Tornando alla modalità
Carriera questa funge in modo simile a
Guitar Hero Metallica, ovvero bisogna accumulare stelle per proseguire alla scaletta successiva, in questo modo il gioco invita ad impegnarsi maggiormente nell’esecuzione di un brano, per esibirsi in performance sempre migliori. Com’è giusto che sia, il gioco segue la scia del
World Tour proponendo quindi una modalità carriera affrontabile in
solo o in gruppo. Inutile sottolineare che il divertimento in questi frangenti la fa da padrone, soprattutto se giocato in locale con altri tre amici.

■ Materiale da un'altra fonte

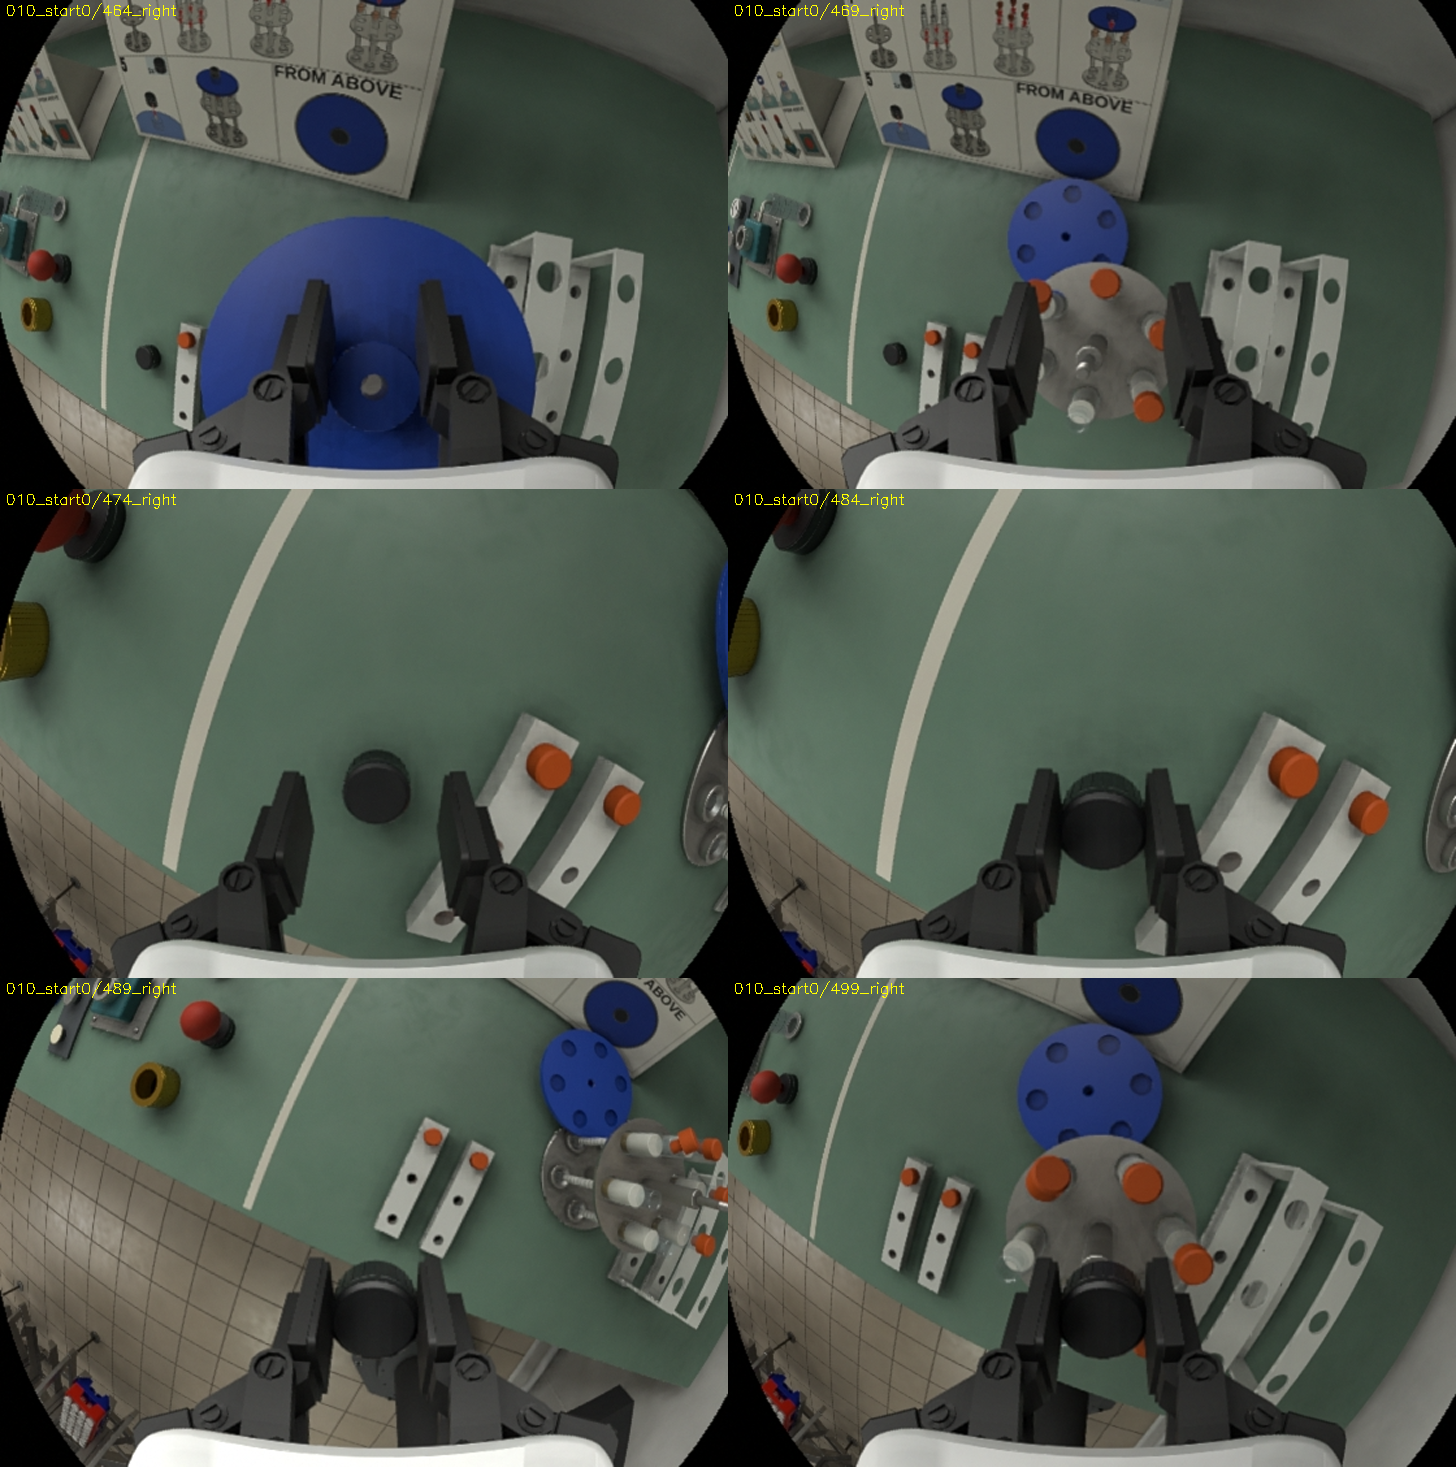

Di modalità multiplayer ce ne sono quanto basta, sia cooperative che competitive, online o offline.
Presente anche la modalità
Studio che permette a novelli
Eddie Van Halen di comporre i propri brani per suonarli in un secondo momento; in questo caso il nostro consiglio è di armarvi di tanta sana e buona pazienza data la macchinosità nella navigazione dell’interfaccia; pezzi musicali fatti in casa quindi da condividere poi in
GH Tunes, affidandosi all’enorme libreria online in comune col resto del mondo, e attraverso il quale è possibile sbirciare le novità del momento o i brani più quotati stesi dall’enorme community dietro il brand
Guitar Hero.
Purtroppo risulta impossibile importare i brani di
Guitar Hero: Van Halen in
Guitar Hero 5 per ovvi motivi di compatibilità a cui si faceva riferimento nelle prime righe. Mentre, altra nota dolente, dobbiamo considerare l’assenza di extra sostanziosi per quanto riguarda la band, non un video di
Making-of né uno che raffiguri le performance dei Van Halen, soltanto una misera opzione che riporta ai testi delle canzoni presenti, niente più e niente meno.
In definitiva possiamo dire che maggiore attenzione poteva (e doveva, forse) essere posta nello sviluppo di questo titolo, che pare essere stato concepito in maniera piuttosto frettolosa, soprattutto se confrontato ai due
Guitar Hero a tema; confronto attraverso il quale
Van Halen ne esce come il più fallimentare, proponendo difatti pochissimo materiale legato alla band, che non va oltre alla tracklist e la riproduzione virtuale dei membri storici (sia in versione moderna che ‘originale’). Inoltre il numero di brani è alquanto basso, considerando soprattutto i pochi che portano la firma
Van Halen.
Ecco che qui, alla luce di tante deficienze, sorge spontanea una domanda:
e se Guitar Hero Van Halen fosse stato un DLC?